Haken have rapidly become one of my favorite bands in the world. Since my introduction with 2013’s The Mountain I’ve retraced their steps back through Visions and Aquarius – both slightly uneven stylistically and in terms of quality but with truly exemplary moments – and eagerly devoured their revised versions of older tracks on their 2014 EP, Restoration. I’ve seen them live twice and would be seeing them again in a month but for some pesky exams which will impact my future. It was therefore with great enthusiasm that I sat down with their fourth album Affinity. While Haken‘s core is consistent they deftly dabble in myriad other bands and genres to forge their unique identity: the only remaining questions are will there be more different sounds this time around? Would it still be brimming with progressive goodness?
The short answer is Yes to both questions. You may justifiably question the originality of a progressive band drawing on Yes – they all do. But I don’t mean Yes in the Fragile, Close to the Edge or Relayer sense. I mean Yes straight out of 1983 and 90125. The opening to the appropriately-titled “1985” screams “Owner of a Lonely Heart” through its cheery lead guitar, reverb-laden drums and bright synths. This 80s feel pervades Affinity: while not always as overt as “1985,” there’s a brilliant sense of fun and insincerity which makes them all the more lovable. The opening track “affinity.exe” bleeds in with the booping-beeping reminiscent of old-fashioned computers, which recurs at the conclusion. The lo-fi cover art looks as if it were drawn on some scrappy predecessor to Microsoft Paint. Hell, even the transition from 2:48 in “The Architect” – the record’s 15-minute epic – is pure 80s dark synthwave, the type of which is currently gushing from Blood Music’s every orifice.

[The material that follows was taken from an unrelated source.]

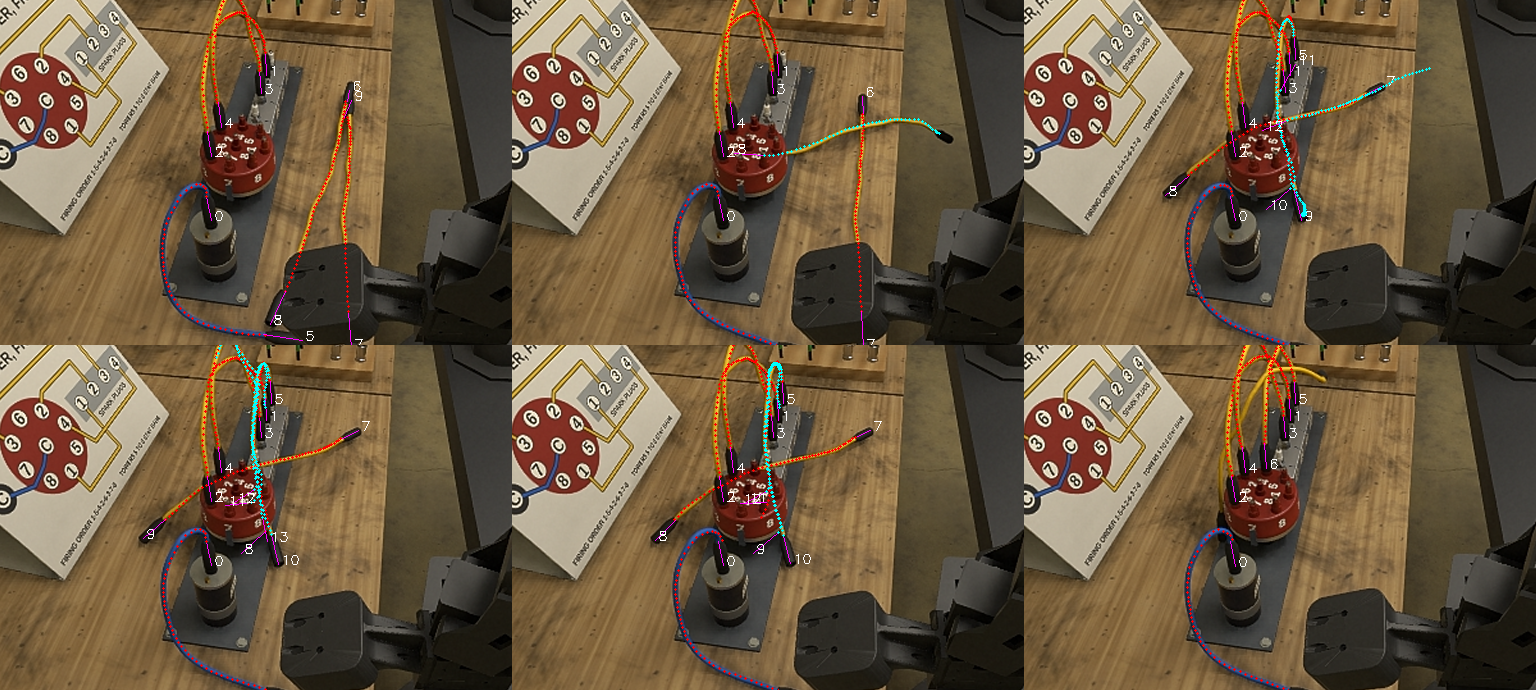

Aside from “Cockroach King,” which is an entity unto itself, I view The Mountain as measured, very carefully-composed and broad in scope. That quality isn’t lost on Affinity despite its revelry. “The Architect” is huge, both musically and in duration, spanning decades and genres in unifying its whole. It has the epic orchestrations backing spacious riffs, oodles of noodles and the vocal gamut run by an increasingly varied and nuanced Ross Jennings. It’s a magnificent piece, made all the more special by it being the first time (I think?) that Haken has used harsh vocals and djenty guitars, previously beyond their range for heaviness.
As AMG noted in his review for The Mountain, the willingness to integrate poppy melodies is admirable, evocative of The Dear Hunter to me. Harmonious moments anchor the album in memorability, with sparkling vocal lines and guitar/synth harmonies which have an annoying habit of winding through my head while I’m diligently examining ambulatory constructive trusts of the home. “Earthrise” and “Bound by Gravity” are prominent examples. The former is unspeakably catchy: its leading riff is among the best I’ve heard this year, its opening vocals so bouncy and its chorus endlessly singable (“Resolve to carry on / another life awaits beyond / the horizon!”). The latter opens as a melancholic ballad and makes for a serenely peaceful listen. At both ends of Haken‘s spectrum – the proggy and the melodic – everything is executed wonderfully.
You know I said that Haken is one of my favorite bands? Well it’s in the batch behind Moonsorrow who are probably at the top of my list. So when I say that Haken released the best album this month it resonates – and when I say they released one of the best albums this year I mean it. Time will tell if it supersedes The Mountain atop their discography but the signs are very promising. Do not miss this.